A verdadeira redentora



Está provado que não foi a Princesa Isabel a verdadeira redentora. A História, sempre implacável, apurou que ela assinou contrariada a abolição.

Nada, naquela altura do campeonato, justificava uma isolada Monarquia em meio às repúblicas que inundaram as Américas.

Se foi a Inglaterra quem primeiro impôs o fim do tráfico negreiro, em 1807, que lhes conferia o direito de busca e apreensão de embarcações suspeitas, e D. Pedro I não cumpriu o acordo, como último recurso os ingleses enviaram para nosso país um emissário. Seu nome: Charles Miller.

Traria na bagagem um instrumento de liberdade que nem o mais racista dos fiscais alfandegários perceberia: uma bola de futebol.

Como tudo que veio da Europa, logo as elites se apossaram de sua posse e guarda. Apenas os brancos a tocavam em gramados bem cuidados, como o do Fluminense FC. Todos se divertiram muito com o novo esporte, mas essa não era a missão daquela redentora.

Para a definitiva libertação, foi preciso que ela rolasse, de pano, couro, borracha, nos campinhos de pelada das periferias. Como único brinquedo daqueles pobres meninos descalços e sem camisas.

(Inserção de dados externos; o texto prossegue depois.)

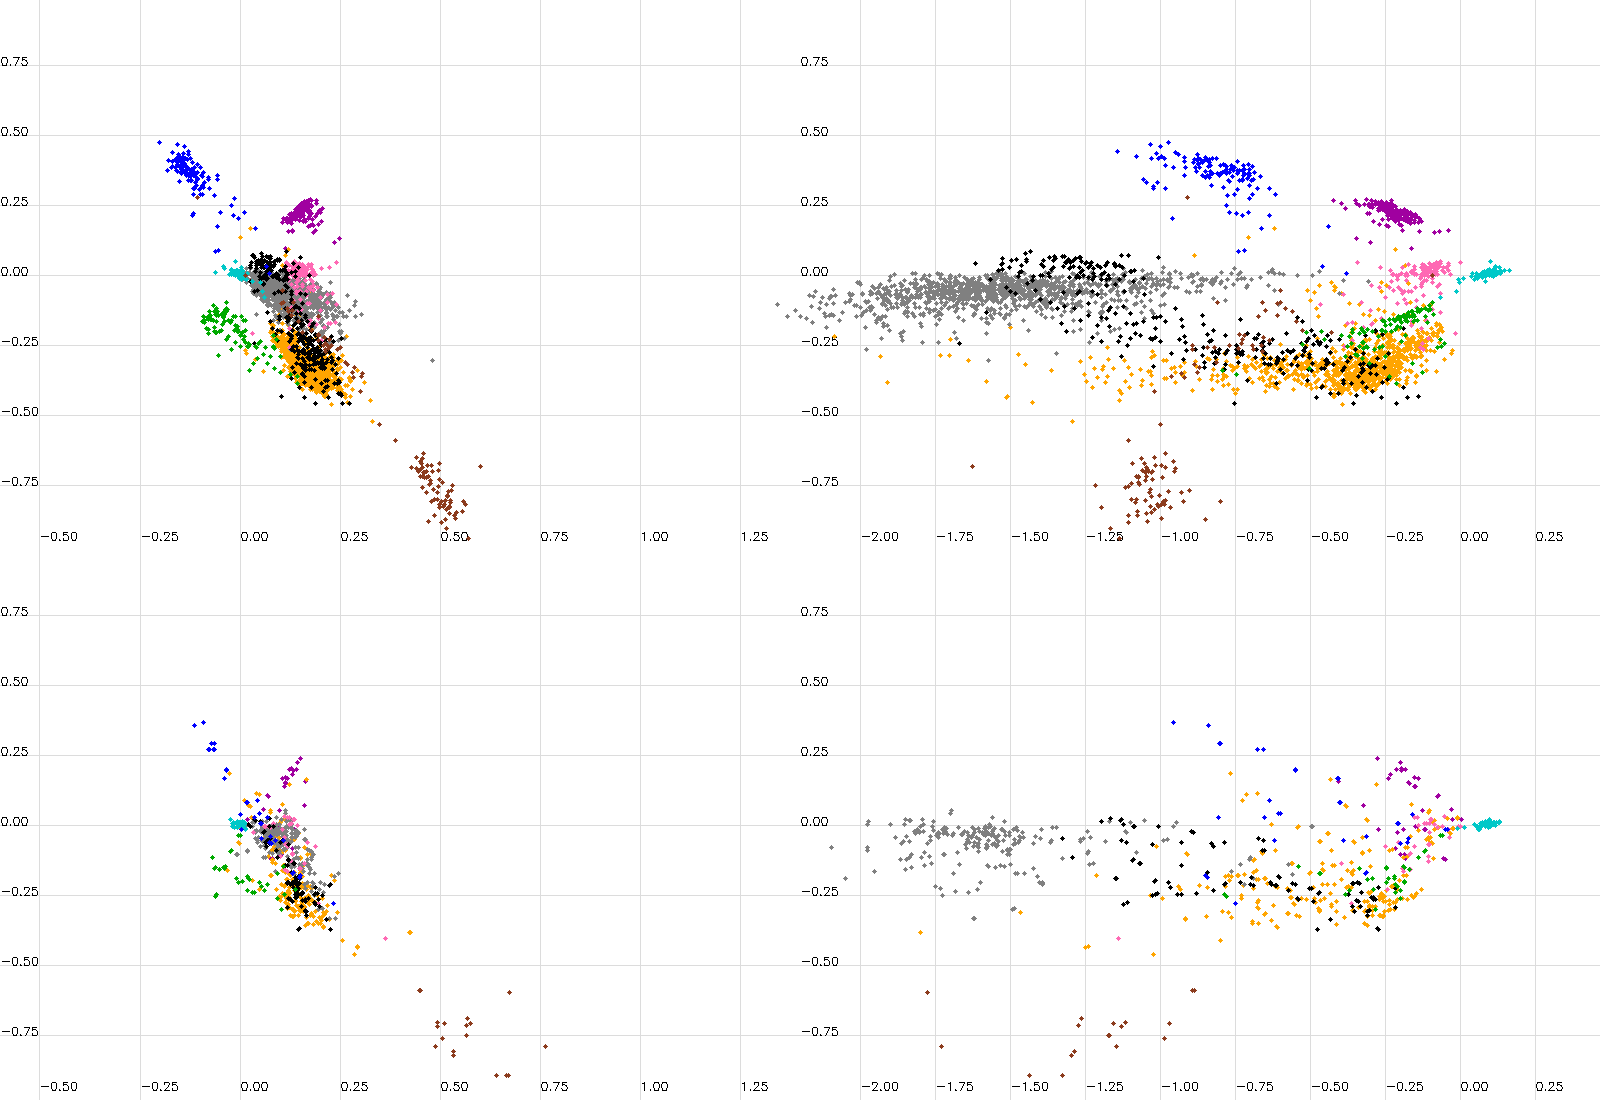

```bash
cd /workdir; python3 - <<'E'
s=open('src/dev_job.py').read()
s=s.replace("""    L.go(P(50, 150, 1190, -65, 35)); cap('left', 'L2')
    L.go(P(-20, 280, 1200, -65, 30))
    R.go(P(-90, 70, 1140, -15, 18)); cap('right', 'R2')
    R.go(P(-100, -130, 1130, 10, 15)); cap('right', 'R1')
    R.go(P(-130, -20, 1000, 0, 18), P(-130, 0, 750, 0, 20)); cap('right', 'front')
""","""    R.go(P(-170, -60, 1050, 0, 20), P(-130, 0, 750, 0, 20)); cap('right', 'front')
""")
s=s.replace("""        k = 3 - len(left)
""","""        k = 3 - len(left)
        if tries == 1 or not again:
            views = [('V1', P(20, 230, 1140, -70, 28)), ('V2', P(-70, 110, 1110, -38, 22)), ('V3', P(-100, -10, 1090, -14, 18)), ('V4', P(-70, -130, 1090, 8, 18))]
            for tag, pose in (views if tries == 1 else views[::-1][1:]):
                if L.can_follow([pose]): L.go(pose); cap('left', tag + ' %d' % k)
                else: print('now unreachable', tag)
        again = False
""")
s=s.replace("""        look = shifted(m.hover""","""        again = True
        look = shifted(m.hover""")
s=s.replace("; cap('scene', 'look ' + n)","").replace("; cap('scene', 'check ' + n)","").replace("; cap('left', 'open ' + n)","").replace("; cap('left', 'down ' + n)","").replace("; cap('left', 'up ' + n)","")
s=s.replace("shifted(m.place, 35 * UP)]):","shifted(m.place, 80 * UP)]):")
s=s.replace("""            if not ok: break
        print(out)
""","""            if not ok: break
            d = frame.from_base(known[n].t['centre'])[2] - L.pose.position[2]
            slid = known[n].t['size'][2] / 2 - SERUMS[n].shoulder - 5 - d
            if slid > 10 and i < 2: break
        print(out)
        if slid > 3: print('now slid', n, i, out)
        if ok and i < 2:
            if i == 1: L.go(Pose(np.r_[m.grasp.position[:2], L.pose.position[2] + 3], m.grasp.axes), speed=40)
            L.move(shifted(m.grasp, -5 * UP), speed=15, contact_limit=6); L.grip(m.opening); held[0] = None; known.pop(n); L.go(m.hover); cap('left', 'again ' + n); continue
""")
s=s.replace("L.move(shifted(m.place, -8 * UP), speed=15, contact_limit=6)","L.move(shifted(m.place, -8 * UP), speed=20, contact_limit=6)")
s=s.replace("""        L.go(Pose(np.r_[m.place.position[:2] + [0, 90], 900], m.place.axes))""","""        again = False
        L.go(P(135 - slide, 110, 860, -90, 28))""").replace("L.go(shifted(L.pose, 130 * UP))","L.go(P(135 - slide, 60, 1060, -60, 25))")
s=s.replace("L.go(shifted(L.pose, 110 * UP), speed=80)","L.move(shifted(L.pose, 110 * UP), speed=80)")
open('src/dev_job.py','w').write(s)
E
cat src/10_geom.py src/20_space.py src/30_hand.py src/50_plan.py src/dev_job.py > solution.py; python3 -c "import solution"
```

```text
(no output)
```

E foi ali, num duelo de destreza com buracos, montinhos artilheiros e uma árvore que vinha na cobertura, que nossos meninos criaram atalhos, como o drible da vaca, recursos impensáveis, como tabelar com os muros.

E foi ali, jogando de dia, matando aula à tarde e levando a disputa de pênaltis para as luzes de um poste, que foi desenvolvida a arte e a genialidade de uma nação.

Um Rei, Pelé, um Príncipe, Ivair, e nosso embaixador na França, emérito portador da Medalhe de Honra de Napoleão, Paulo César Caju.

Meninos que mudaram a vida dos seus e em primeiro lugar compraram uma casa para seus pais. E depois, saíram pelos gramados com sua redentora nos pés a encantar o mundo.

Quando Vinicius Jr, Rodrigo, Luiz Henrique, entre tantos Marcelos e Gabriel Jesus, sobrevoaram o continente africano em um jatinho na primeira classe, tomando o caminho de volta que seus ancestrais realizaram nas últimas classes, em navios negreiros, de onde trouxeram em sua linhagem ingredientes únicos da mestiçagem, certamente acenaram agradecidos.

E vivem a render seguidas homenagens tratando com carinho, a cada partida, aquela esfera que se tornou sintética, por ter assinado, com a tinta da dignidade sobre um contrato de três anos com o Real Madri e com o Bétis, a verdadeira abolição da nossa escravatura.